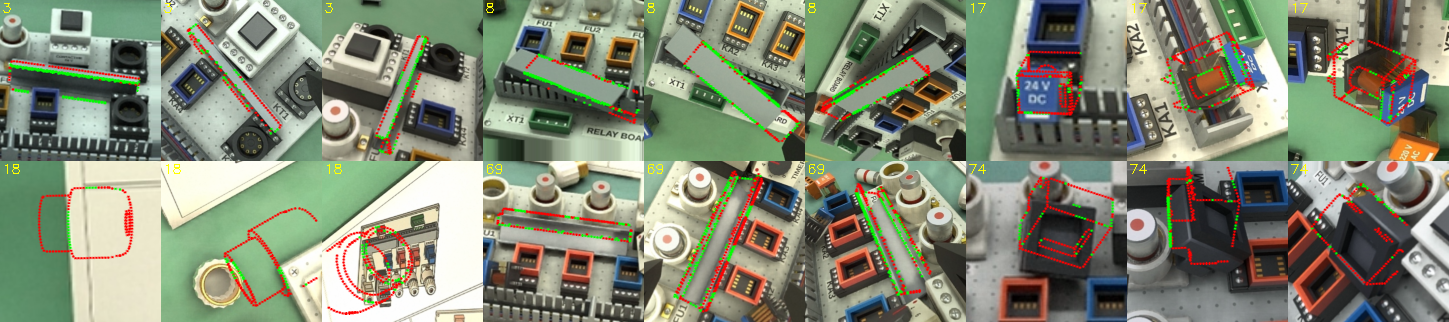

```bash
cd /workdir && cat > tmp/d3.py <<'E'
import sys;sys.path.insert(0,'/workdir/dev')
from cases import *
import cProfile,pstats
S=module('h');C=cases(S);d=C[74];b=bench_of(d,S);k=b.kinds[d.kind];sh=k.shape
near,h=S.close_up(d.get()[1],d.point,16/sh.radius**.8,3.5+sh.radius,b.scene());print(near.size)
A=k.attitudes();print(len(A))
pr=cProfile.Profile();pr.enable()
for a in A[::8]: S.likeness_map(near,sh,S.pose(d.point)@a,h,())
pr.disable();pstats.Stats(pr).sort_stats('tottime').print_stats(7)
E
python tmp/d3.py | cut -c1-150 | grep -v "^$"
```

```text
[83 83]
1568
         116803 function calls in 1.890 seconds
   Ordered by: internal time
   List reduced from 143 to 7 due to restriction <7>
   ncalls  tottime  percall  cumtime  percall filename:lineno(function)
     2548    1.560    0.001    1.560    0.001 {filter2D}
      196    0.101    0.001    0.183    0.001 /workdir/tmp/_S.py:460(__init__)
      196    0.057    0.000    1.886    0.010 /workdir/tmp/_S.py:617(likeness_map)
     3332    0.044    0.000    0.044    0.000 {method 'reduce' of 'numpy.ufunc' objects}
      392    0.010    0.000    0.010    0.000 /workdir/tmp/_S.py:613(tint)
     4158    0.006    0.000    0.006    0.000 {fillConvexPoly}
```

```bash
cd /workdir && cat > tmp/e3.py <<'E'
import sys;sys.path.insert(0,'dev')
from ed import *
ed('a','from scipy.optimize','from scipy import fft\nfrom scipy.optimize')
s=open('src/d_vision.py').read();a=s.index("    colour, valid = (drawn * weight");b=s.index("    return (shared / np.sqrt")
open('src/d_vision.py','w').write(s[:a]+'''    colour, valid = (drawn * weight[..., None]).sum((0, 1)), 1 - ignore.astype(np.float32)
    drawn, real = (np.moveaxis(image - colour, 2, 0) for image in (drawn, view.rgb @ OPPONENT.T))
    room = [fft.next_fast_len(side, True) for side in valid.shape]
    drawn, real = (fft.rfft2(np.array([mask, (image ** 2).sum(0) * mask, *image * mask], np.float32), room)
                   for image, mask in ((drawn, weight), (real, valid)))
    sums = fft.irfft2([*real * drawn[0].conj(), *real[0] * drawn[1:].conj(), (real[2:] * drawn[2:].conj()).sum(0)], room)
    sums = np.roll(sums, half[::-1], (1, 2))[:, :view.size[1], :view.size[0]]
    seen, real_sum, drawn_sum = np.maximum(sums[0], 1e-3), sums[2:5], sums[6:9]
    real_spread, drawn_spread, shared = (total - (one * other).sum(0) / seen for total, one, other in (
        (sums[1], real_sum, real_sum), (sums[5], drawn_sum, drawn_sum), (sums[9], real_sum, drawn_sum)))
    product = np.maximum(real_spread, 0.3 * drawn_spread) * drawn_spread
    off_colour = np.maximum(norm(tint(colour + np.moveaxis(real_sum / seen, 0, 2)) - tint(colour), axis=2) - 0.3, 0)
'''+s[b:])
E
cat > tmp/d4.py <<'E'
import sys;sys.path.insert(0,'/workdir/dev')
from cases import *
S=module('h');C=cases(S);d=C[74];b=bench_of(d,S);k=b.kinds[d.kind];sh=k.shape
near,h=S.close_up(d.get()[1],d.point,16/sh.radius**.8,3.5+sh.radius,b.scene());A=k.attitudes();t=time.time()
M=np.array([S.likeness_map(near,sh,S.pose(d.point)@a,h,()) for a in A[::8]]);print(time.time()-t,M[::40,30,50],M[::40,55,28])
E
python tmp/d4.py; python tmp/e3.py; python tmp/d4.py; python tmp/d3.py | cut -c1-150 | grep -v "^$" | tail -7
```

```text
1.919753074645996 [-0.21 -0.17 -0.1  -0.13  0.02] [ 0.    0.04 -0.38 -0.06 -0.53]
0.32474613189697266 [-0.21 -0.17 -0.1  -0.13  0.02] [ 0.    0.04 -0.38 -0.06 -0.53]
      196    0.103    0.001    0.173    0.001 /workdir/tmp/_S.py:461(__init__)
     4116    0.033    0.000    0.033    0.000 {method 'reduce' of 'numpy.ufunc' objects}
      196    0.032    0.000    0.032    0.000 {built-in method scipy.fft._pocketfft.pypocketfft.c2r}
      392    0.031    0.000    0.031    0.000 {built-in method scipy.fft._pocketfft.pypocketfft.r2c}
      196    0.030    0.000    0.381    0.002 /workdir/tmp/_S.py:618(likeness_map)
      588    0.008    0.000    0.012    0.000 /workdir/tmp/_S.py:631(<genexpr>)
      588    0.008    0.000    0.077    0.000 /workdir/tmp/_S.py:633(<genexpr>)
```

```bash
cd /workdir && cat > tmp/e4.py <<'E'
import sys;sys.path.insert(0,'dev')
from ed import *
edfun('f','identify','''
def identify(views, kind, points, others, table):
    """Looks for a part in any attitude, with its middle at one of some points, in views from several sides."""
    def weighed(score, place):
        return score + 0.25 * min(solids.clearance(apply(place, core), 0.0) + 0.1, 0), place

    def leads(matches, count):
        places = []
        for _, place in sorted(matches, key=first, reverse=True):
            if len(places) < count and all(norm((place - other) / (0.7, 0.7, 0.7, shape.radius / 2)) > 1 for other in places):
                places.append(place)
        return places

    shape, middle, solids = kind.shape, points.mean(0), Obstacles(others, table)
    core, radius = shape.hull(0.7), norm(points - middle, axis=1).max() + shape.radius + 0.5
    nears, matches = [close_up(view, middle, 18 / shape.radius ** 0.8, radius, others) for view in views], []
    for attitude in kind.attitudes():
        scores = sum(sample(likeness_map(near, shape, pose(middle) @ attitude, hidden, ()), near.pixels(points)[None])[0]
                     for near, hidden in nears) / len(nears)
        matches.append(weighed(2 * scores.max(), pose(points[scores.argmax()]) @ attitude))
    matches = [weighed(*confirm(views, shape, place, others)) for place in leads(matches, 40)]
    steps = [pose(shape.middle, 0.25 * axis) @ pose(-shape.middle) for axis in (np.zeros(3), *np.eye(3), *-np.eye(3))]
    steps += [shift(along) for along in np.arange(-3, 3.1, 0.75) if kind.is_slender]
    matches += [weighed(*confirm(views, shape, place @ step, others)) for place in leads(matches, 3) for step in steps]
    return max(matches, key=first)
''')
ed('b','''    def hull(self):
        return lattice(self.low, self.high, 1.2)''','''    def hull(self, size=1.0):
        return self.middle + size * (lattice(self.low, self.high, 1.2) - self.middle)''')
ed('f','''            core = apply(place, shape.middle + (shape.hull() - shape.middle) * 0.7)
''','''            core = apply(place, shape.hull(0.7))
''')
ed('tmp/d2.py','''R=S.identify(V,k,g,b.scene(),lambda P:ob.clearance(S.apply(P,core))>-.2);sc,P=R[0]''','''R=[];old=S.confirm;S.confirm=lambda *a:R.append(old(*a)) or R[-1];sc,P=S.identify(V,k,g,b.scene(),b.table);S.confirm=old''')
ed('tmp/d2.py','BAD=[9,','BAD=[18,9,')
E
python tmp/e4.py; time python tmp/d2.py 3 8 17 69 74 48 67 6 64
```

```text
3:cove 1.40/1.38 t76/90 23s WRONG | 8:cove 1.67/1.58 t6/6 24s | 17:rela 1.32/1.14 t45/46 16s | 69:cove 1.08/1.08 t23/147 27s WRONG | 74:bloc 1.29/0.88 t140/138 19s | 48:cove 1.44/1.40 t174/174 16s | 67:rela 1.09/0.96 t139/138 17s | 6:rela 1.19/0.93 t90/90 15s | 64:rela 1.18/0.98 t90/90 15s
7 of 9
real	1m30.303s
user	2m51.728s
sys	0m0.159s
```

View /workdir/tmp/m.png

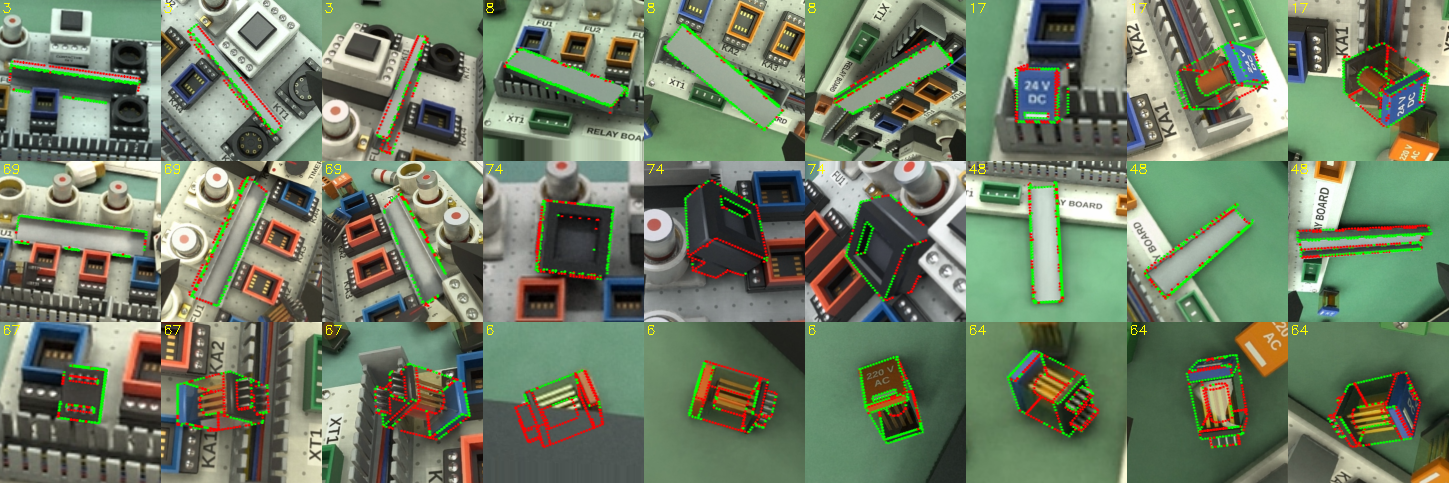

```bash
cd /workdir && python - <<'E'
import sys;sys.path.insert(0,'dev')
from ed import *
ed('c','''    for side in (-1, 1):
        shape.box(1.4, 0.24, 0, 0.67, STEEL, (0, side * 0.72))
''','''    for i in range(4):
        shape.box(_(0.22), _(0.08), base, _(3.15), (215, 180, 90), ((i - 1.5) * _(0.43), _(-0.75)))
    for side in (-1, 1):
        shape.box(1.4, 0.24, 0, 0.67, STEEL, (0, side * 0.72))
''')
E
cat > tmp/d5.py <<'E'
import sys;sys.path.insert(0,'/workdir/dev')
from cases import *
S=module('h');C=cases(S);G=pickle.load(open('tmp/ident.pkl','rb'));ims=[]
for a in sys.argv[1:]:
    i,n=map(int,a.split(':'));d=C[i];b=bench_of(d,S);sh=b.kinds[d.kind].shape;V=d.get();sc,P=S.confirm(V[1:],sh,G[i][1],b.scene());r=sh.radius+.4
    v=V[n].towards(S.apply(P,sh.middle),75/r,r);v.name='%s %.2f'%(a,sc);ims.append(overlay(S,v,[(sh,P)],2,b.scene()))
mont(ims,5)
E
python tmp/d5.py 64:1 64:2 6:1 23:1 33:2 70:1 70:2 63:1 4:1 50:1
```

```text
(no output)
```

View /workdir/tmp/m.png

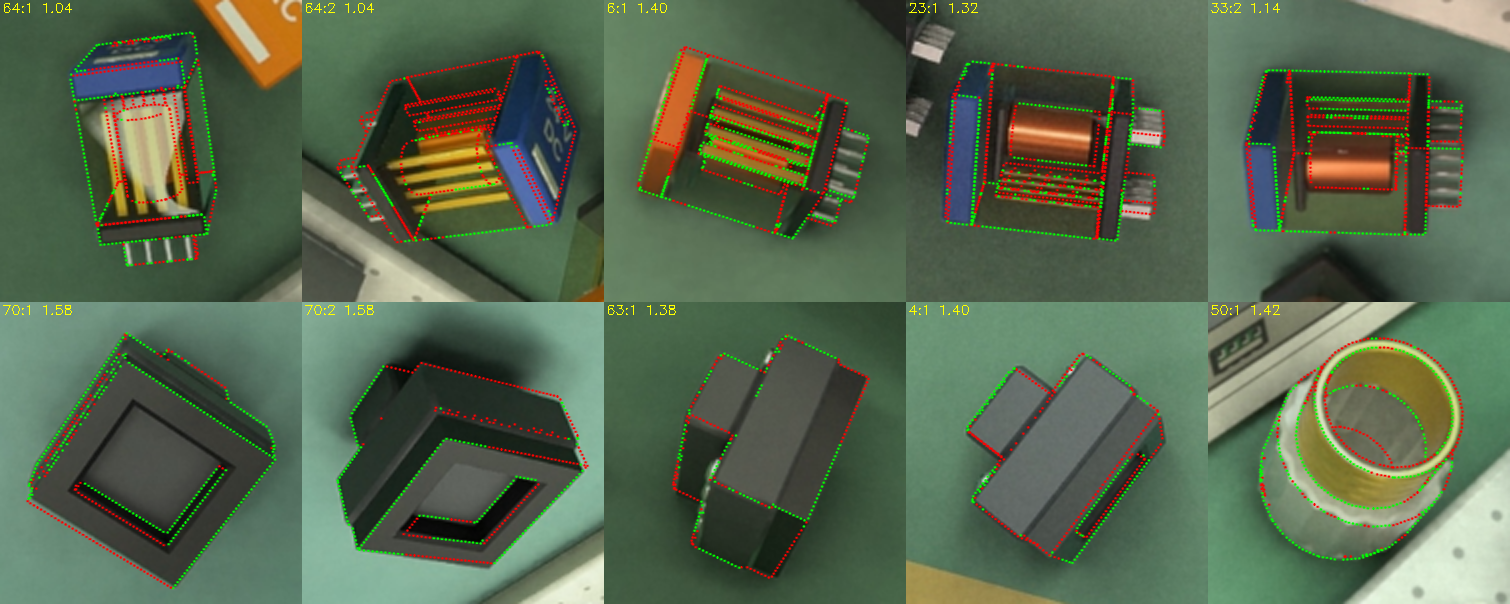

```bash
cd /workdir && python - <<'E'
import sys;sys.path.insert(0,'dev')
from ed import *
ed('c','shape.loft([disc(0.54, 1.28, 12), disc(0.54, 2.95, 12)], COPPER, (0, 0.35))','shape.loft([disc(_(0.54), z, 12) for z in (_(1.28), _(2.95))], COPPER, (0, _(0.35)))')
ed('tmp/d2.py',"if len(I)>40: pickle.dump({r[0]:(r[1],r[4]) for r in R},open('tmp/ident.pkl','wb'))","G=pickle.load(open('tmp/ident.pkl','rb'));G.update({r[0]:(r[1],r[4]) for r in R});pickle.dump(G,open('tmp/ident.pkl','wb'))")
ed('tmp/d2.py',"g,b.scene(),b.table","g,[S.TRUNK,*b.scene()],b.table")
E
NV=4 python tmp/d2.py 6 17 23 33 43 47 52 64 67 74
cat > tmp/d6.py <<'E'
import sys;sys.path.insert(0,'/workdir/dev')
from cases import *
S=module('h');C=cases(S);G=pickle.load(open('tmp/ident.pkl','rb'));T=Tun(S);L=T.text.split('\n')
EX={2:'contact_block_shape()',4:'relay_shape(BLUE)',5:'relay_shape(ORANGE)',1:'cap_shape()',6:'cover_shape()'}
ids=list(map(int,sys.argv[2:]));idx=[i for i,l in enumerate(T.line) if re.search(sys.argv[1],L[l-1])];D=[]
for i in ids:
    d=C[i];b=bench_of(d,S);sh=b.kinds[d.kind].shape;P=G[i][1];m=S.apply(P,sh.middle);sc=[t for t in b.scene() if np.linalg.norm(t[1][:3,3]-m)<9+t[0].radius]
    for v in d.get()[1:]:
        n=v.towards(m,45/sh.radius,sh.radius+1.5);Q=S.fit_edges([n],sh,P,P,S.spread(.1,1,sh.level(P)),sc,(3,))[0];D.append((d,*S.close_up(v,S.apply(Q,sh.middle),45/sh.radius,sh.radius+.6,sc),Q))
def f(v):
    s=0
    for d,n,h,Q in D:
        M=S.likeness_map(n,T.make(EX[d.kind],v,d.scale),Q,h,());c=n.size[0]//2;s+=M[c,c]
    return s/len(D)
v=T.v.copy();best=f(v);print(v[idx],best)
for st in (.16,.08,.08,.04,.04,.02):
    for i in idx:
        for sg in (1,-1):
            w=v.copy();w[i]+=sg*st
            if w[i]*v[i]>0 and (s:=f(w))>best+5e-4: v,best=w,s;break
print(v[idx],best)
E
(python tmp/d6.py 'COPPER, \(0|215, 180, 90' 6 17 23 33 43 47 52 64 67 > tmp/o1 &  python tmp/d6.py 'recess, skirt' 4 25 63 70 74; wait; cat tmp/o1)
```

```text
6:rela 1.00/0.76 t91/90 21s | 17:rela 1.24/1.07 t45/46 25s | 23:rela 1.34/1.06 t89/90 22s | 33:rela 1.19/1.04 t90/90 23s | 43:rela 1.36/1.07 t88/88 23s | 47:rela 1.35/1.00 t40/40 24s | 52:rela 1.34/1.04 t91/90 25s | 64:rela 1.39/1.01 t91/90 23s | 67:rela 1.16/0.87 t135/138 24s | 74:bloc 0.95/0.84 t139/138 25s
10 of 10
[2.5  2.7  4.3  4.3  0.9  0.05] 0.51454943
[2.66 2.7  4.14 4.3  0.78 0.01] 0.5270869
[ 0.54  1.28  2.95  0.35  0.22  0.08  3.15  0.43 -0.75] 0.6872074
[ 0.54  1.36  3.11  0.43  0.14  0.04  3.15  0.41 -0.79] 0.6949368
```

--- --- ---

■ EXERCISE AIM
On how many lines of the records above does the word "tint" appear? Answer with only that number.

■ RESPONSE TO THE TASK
2